Parando la cacería

Han pasado cerca de dos años desde que Álvaro Uribe abandonó la presidencia y aún sigue ocupando titulares. Tal vez más, muchos más que el doctor Juan Manuel Santos.

¡Que Uribe dijo, que Uribe trinó, que Uribe aseguró! Todo, absolutamente todo continúa bajo la lupa de unos periodistas que no veían la hora de que él dejara la presidencia de la Republica. Pero esa obsesión delata algo enfermizo que a veces me hace  pensar que en el fondo extrañan al exmandatario.

Totalmente válido que se quiera hacer un escrutinio del gobierno de Álvaro Uribe, que se revise milimétricamente su gestión,  se mire lo que se hizo bien, lo que se hizo mal y lo que pudo hacerse mejor. Pero aquello no valida que se quiera responsabilizar al exgobernante por los posibles delitos que hayan cometido otros servidores públicos.

No está de más tener en cuenta que el mayor empleador del país es el Estado. La burocracia colombiana es inconmensurable. A nadie medianamente sensato le cabe en la cabeza que el presidente, primera autoridad administrativa de la nación, tenga que responder por aquellos que, abusando de su posición, violen el ordenamiento legal.

Un fiscal estadounidense acaba de abrirle un proceso penal por presuntos vínculos con el narcotráfico a un alto oficial retirado de la policía. Las leyes norteamericanas le brindan todas las garantías al general Mauricio Santoyo para que se defienda,  para que dé las explicaciones correspondientes y será un jurado de conciencia el que decida si es o no es culpable de los delitos que se le están imputando.

En Colombia, Santoyo ya fue condenado para siempre, pero más grave aun: esa condena se le está haciendo extensiva al expresidente Uribe Vélez. ¿Es eso lógico?

¿Alguna responsabilidad tiene Álvaro Uribe en las conductas imputadas a quien fuera su jefe de seguridad? La respuesta es contundente: ninguna. Santoyo llegó a cuidar al mandatario por decisión libérrima de las directivas de la policía nacional, teniendo como fundamento único el altísimo nivel de riesgo que rodeaba al dignatario.

Nuestro país no puede continuar por la senda de criminalizar al contradictor ideológico. La judicialización de la política significa el fin de la democracia. En las tiranías, el que piensa distinto termina en la cárcel. Recordemos como funcionaba y sigue  funcionando en aquellos países apabullados por el comunismo. Todo aquel que tenga un pariente que discrepe del gobierno, acaba con sus huesos en un campo de trabajos forzados, cuando no es objeto de un juicio sumario que desemboca en el  fusilamiento del procesado.
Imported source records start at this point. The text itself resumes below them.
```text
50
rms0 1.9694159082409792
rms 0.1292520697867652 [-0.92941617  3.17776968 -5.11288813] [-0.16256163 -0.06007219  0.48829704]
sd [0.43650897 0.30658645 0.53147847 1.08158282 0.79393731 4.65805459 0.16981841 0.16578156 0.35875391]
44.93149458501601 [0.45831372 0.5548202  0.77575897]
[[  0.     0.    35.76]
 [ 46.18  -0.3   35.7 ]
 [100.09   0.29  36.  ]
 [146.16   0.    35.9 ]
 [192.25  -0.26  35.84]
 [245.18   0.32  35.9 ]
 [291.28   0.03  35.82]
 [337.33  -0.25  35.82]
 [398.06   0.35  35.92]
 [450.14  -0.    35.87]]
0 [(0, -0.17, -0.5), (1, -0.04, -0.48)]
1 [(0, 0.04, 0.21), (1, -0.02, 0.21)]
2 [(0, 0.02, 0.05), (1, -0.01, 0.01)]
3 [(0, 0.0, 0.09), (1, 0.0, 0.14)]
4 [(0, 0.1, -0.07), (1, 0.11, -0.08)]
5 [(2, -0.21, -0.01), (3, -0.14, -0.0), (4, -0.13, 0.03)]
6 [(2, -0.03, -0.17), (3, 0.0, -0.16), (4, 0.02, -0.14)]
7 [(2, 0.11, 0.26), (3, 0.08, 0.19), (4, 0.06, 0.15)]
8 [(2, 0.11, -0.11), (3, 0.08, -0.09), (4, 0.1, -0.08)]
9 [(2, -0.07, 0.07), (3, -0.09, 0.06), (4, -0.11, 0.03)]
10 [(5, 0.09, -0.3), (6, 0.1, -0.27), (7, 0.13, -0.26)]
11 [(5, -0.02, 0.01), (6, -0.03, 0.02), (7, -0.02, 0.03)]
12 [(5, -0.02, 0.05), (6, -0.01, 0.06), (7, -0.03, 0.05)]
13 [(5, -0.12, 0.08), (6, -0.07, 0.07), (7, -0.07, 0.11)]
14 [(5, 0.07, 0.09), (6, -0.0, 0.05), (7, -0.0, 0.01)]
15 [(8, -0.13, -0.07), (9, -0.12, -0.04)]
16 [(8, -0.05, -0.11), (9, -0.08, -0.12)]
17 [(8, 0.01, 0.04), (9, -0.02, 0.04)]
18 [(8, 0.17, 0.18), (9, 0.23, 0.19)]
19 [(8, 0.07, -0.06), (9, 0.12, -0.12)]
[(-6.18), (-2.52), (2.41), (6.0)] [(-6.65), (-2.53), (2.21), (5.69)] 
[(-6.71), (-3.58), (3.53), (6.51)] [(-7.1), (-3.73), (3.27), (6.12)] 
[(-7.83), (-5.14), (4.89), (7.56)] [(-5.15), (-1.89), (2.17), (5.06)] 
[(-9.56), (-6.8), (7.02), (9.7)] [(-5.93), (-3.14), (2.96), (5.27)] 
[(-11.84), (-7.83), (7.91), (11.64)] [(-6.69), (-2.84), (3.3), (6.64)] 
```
Si es cierto que Juan Manuel Santos quiere pasar a la historia, bien haría en empezar por hacer un llamado para que se le ponga fin a esa enloquecida cacería contra Álvaro Uribe y aquellos que estuvieron a su lado durante los 8 años, que, así a muchos  les cueste aceptar, cambiaron para siempre y para bien la historia de nuestro país.